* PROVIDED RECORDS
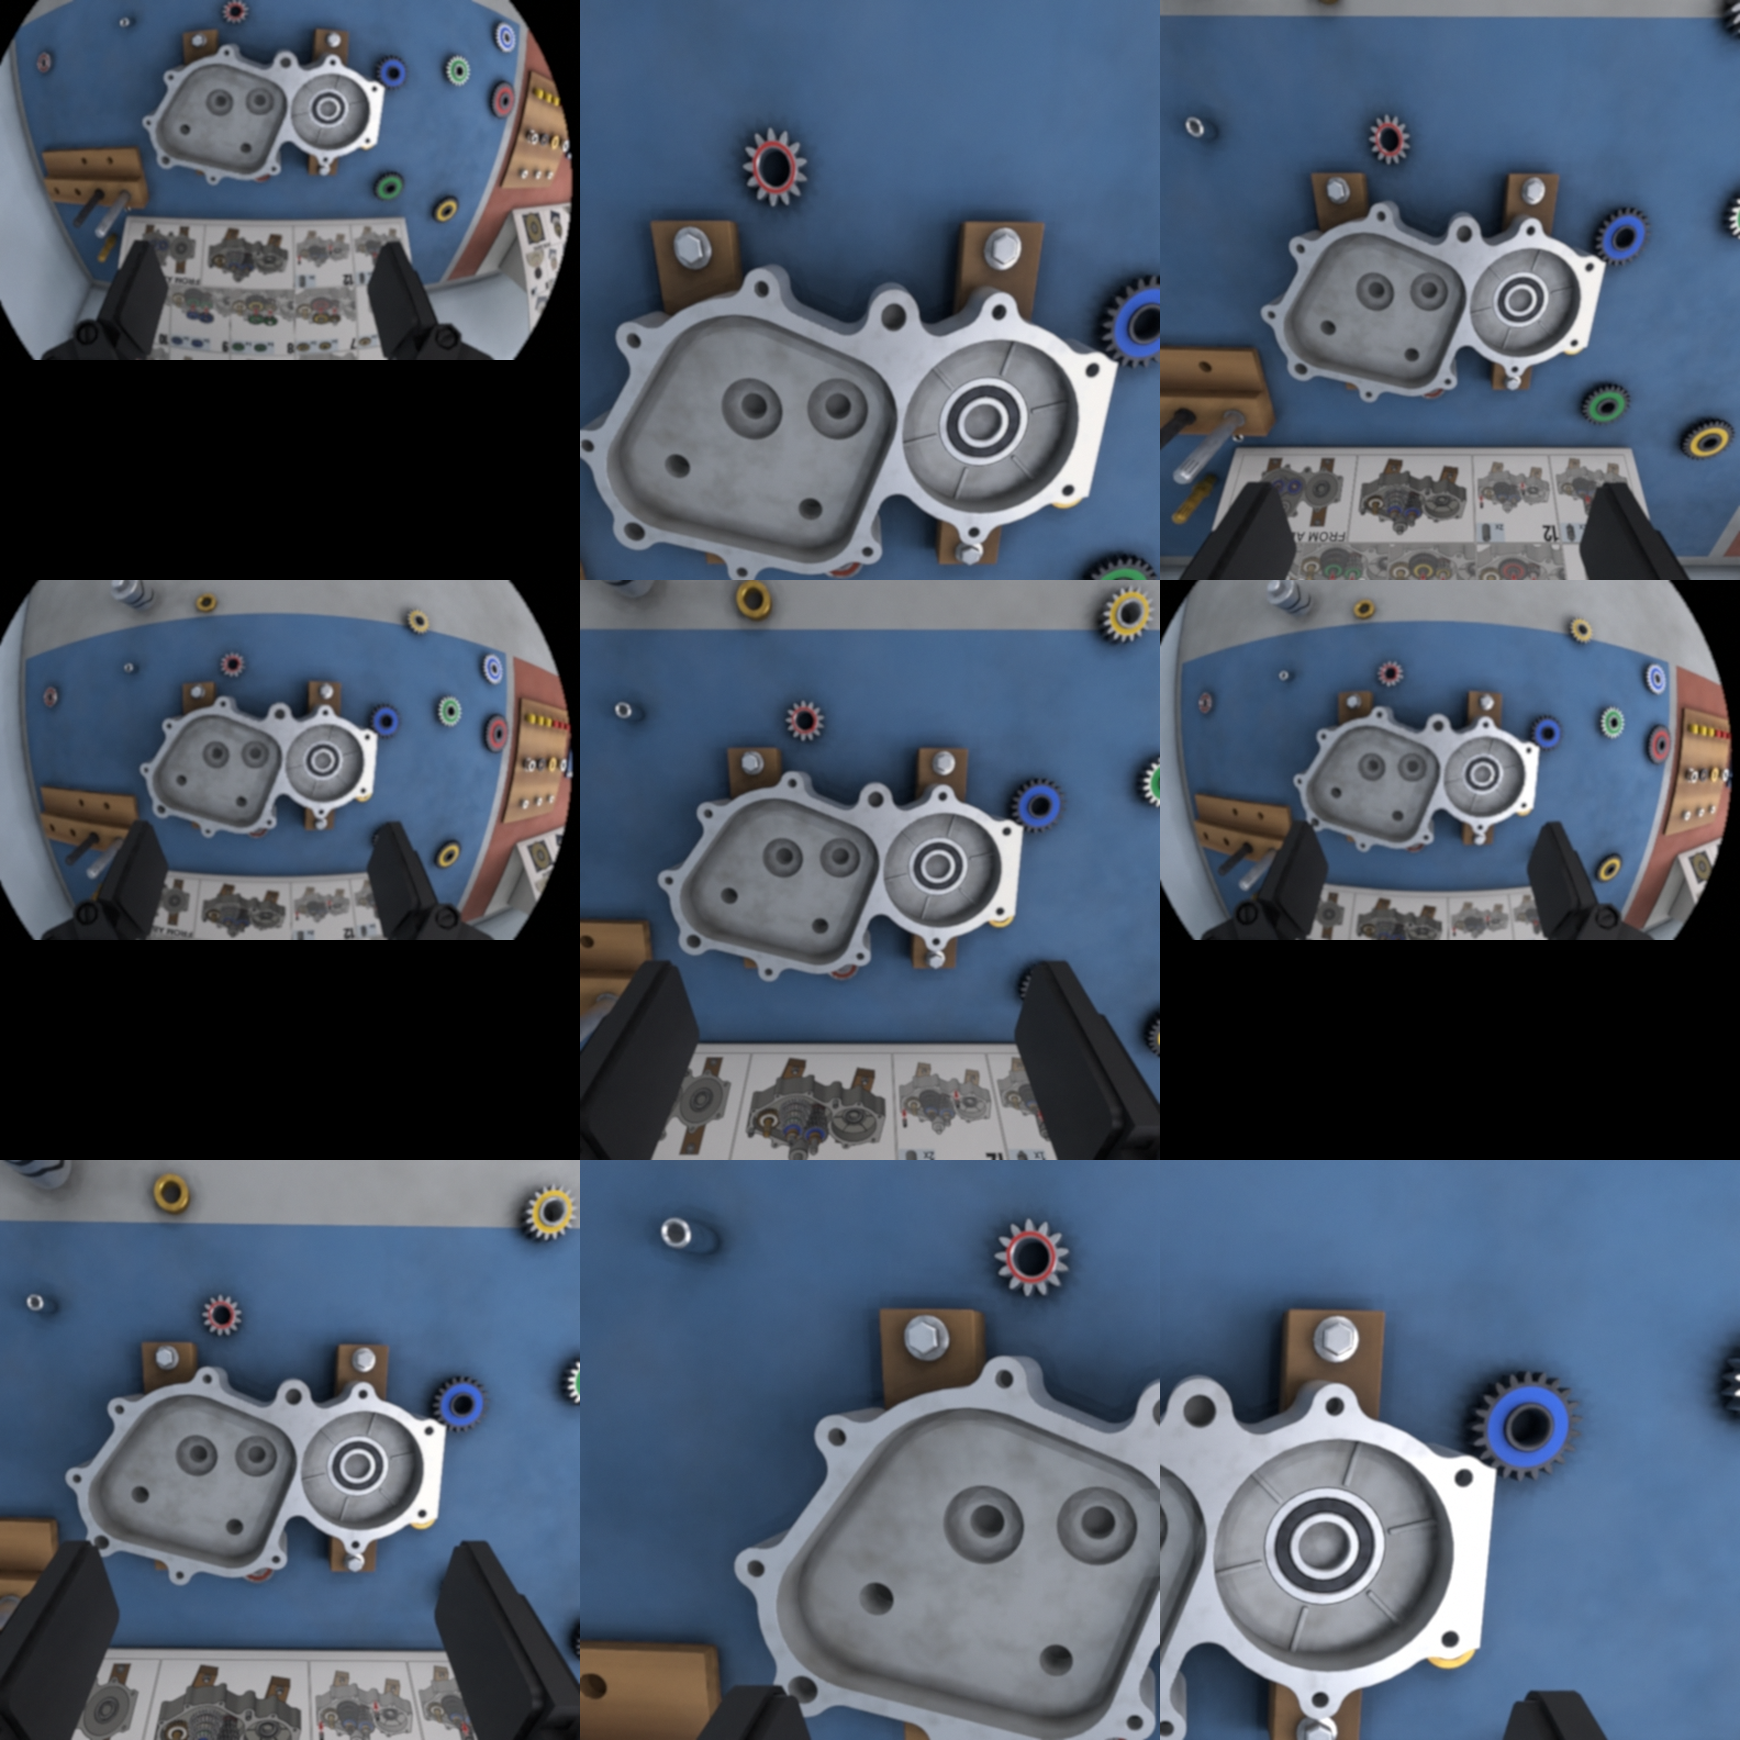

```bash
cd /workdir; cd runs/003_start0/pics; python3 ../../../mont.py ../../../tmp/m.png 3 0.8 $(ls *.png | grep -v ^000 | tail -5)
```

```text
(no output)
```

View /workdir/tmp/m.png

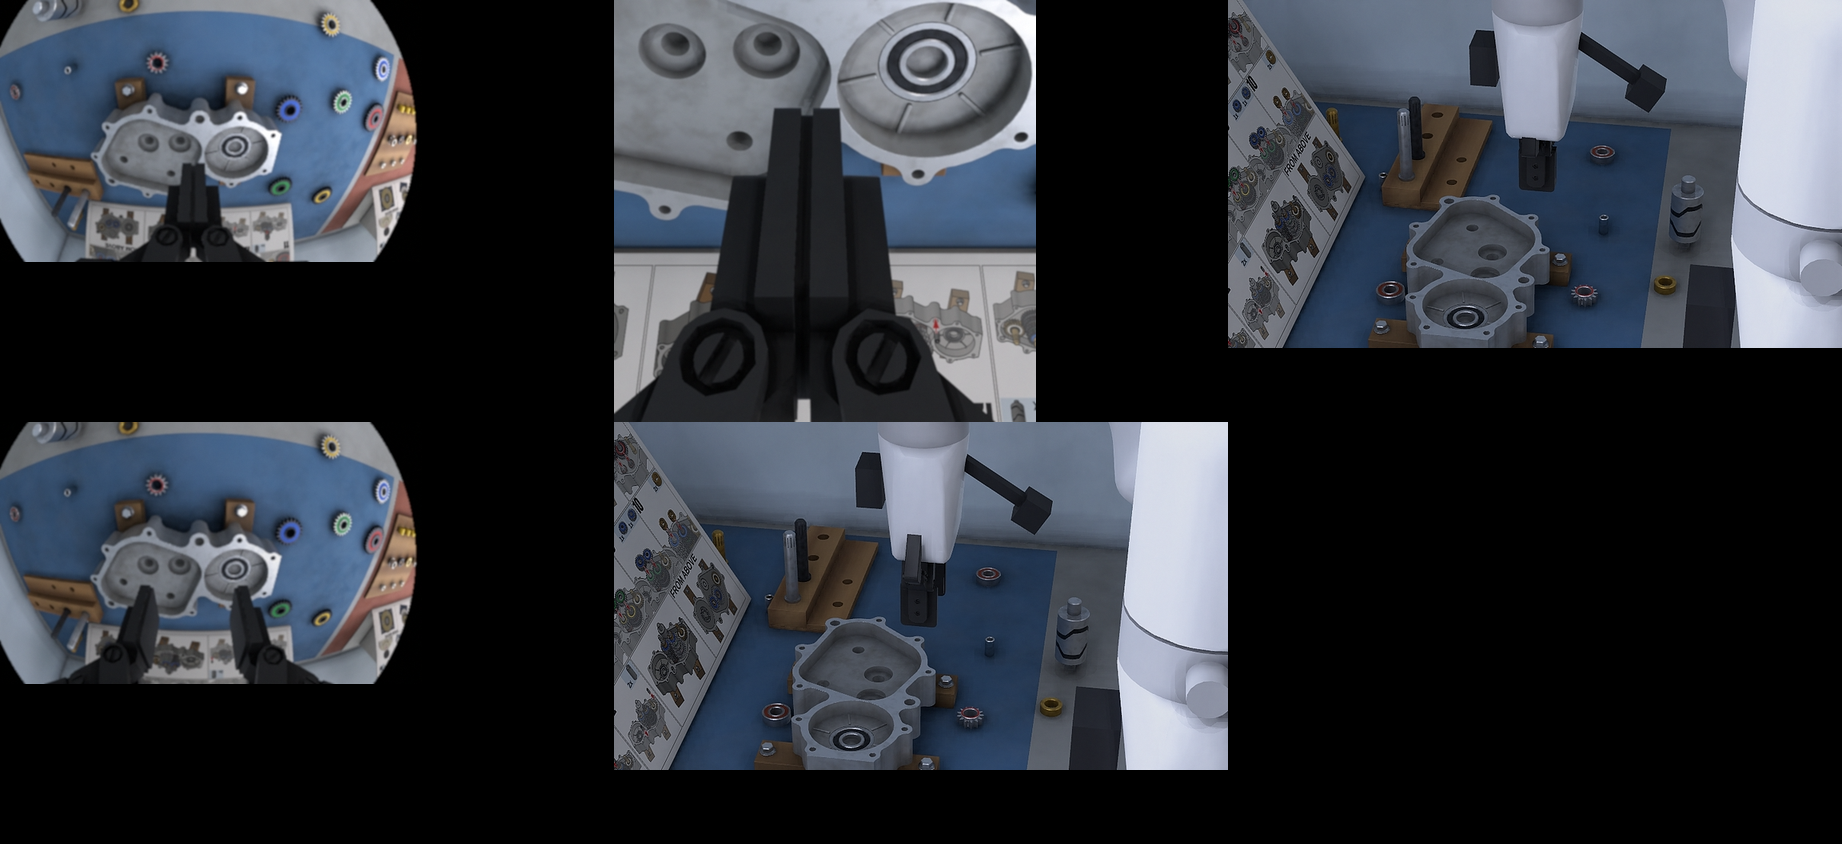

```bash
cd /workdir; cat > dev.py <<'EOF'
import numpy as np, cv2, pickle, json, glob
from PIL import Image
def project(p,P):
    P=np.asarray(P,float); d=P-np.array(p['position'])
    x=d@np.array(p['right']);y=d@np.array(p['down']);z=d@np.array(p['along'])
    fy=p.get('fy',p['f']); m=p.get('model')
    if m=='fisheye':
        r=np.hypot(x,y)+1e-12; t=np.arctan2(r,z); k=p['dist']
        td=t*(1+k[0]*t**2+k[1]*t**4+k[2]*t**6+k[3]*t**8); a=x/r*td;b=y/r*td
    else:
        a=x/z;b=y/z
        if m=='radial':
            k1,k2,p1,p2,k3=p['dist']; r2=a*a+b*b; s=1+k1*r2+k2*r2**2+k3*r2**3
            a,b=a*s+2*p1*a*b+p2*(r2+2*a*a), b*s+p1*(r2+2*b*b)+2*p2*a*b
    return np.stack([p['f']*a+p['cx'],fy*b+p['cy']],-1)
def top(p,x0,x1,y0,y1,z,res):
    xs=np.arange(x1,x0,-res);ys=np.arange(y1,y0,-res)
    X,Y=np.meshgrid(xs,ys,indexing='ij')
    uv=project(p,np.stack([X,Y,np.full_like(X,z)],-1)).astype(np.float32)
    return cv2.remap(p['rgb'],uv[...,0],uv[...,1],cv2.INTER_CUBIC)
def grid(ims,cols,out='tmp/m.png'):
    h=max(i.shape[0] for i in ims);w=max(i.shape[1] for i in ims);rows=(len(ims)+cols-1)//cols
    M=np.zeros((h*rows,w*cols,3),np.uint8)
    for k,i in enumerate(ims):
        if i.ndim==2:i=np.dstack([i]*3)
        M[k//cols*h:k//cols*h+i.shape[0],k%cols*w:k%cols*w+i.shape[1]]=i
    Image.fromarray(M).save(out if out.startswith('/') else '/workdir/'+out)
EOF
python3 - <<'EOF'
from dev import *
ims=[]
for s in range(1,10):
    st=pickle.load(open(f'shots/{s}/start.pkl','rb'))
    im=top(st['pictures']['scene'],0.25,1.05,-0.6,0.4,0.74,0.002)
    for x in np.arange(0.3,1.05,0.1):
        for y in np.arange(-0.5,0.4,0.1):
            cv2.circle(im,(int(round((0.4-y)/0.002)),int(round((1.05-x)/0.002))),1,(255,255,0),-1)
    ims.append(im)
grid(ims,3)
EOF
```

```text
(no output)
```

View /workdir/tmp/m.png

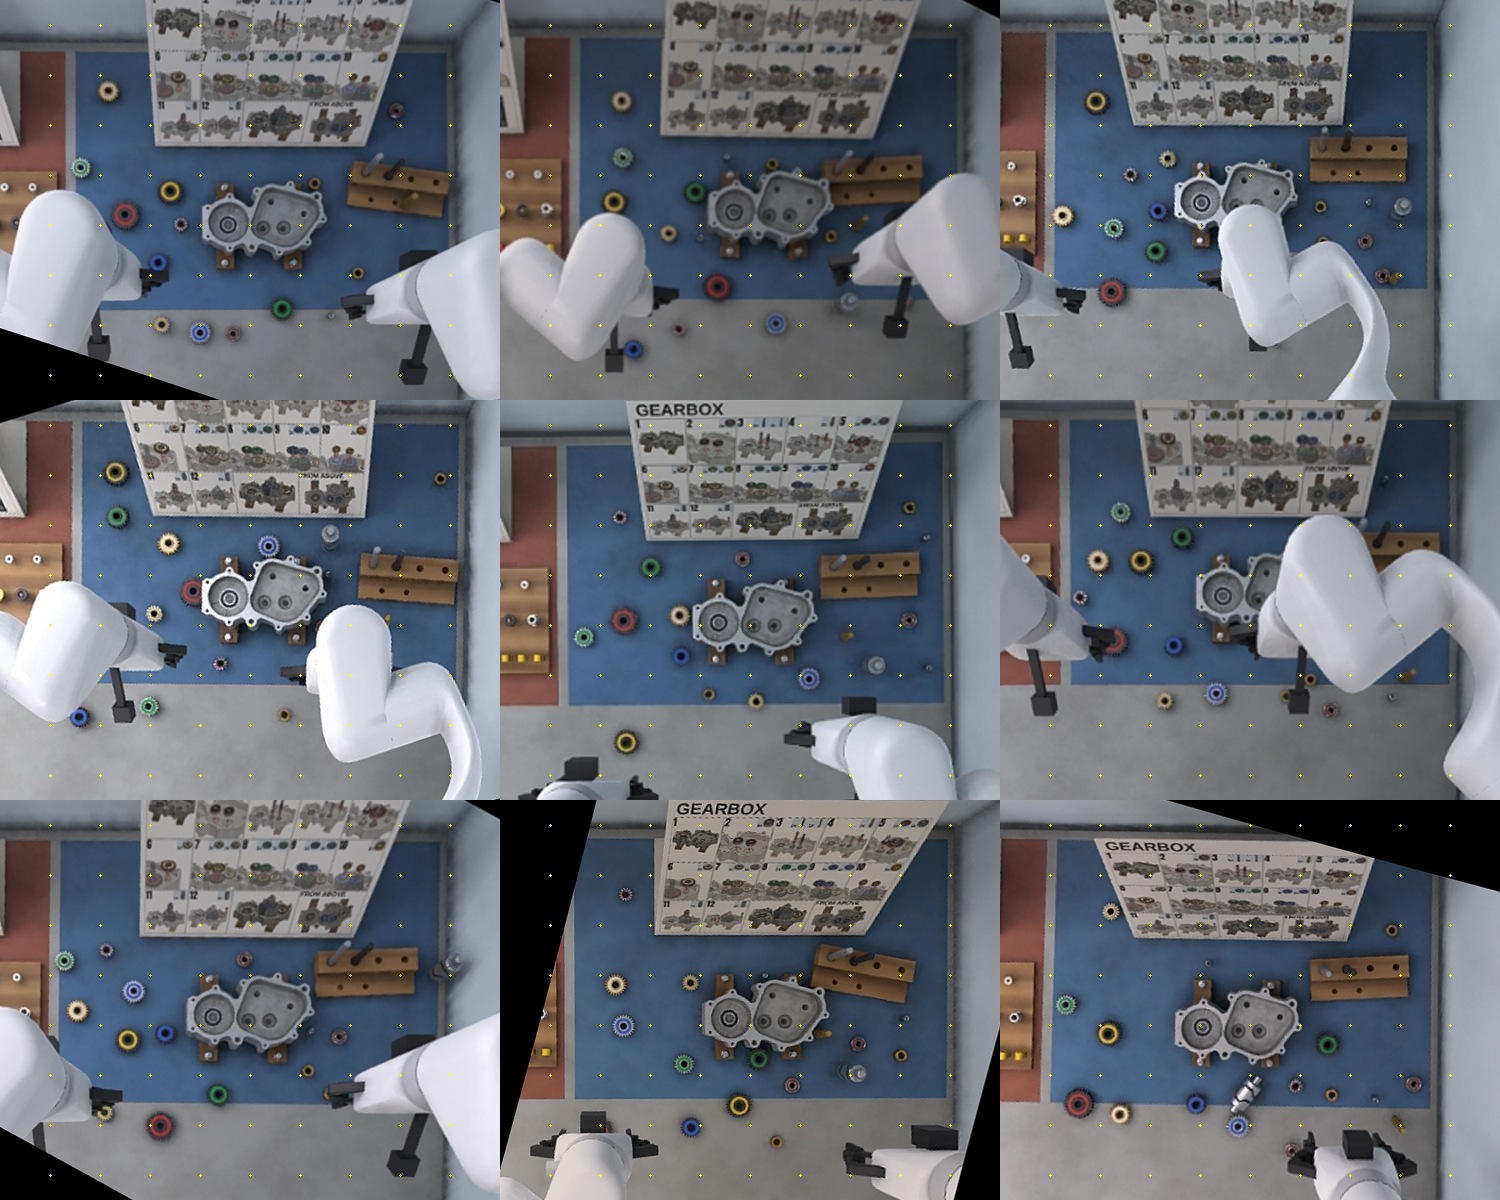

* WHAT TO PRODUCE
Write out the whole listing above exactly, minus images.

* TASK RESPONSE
```bash
cd /workdir; cd runs/003_start0/pics; python3 ../../../mont.py ../../../tmp/m.png 3 0.8 $(ls *.png | grep -v ^000 | tail -5)
```

```text
(no output)
```

View /workdir/tmp/m.png


```bash
cd /workdir; cat > dev.py <<'EOF'
import numpy as np, cv2, pickle, json, glob
from PIL import Image
def project(p,P):
    P=np.asarray(P,float); d=P-np.array(p['position'])
    x=d@np.array(p['right']);y=d@np.array(p['down']);z=d@np.array(p['along'])
    fy=p.get('fy',p['f']); m=p.get('model')
    if m=='fisheye':
        r=np.hypot(x,y)+1e-12; t=np.arctan2(r,z); k=p['dist']
        td=t*(1+k[0]*t**2+k[1]*t**4+k[2]*t**6+k[3]*t**8); a=x/r*td;b=y/r*td
    else:
        a=x/z;b=y/z
        if m=='radial':
            k1,k2,p1,p2,k3=p['dist']; r2=a*a+b*b; s=1+k1*r2+k2*r2**2+k3*r2**3
            a,b=a*s+2*p1*a*b+p2*(r2+2*a*a), b*s+p1*(r2+2*b*b)+2*p2*a*b
    return np.stack([p['f']*a+p['cx'],fy*b+p['cy']],-1)
def top(p,x0,x1,y0,y1,z,res):
    xs=np.arange(x1,x0,-res);ys=np.arange(y1,y0,-res)
    X,Y=np.meshgrid(xs,ys,indexing='ij')
    uv=project(p,np.stack([X,Y,np.full_like(X,z)],-1)).astype(np.float32)
    return cv2.remap(p['rgb'],uv[...,0],uv[...,1],cv2.INTER_CUBIC)
def grid(ims,cols,out='tmp/m.png'):
    h=max(i.shape[0] for i in ims);w=max(i.shape[1] for i in ims);rows=(len(ims)+cols-1)//cols
    M=np.zeros((h*rows,w*cols,3),np.uint8)
    for k,i in enumerate(ims):
        if i.ndim==2:i=np.dstack([i]*3)
        M[k//cols*h:k//cols*h+i.shape[0],k%cols*w:k%cols*w+i.shape[1]]=i
    Image.fromarray(M).save(out if out.startswith('/') else '/workdir/'+out)
EOF
python3 - <<'EOF'
from dev import *
ims=[]
for s in range(1,10):
    st=pickle.load(open(f'shots/{s}/start.pkl','rb'))
    im=top(st['pictures']['scene'],0.25,1.05,-0.6,0.4,0.74,0.002)
    for x in np.arange(0.3,1.05,0.1):
        for y in np.arange(-0.5,0.4,0.1):
            cv2.circle(im,(int(round((0.4-y)/0.002)),int(round((1.05-x)/0.002))),1,(255,255,0),-1)
    ims.append(im)
grid(ims,3)
EOF
```

```text
(no output)
```

View /workdir/tmp/m.png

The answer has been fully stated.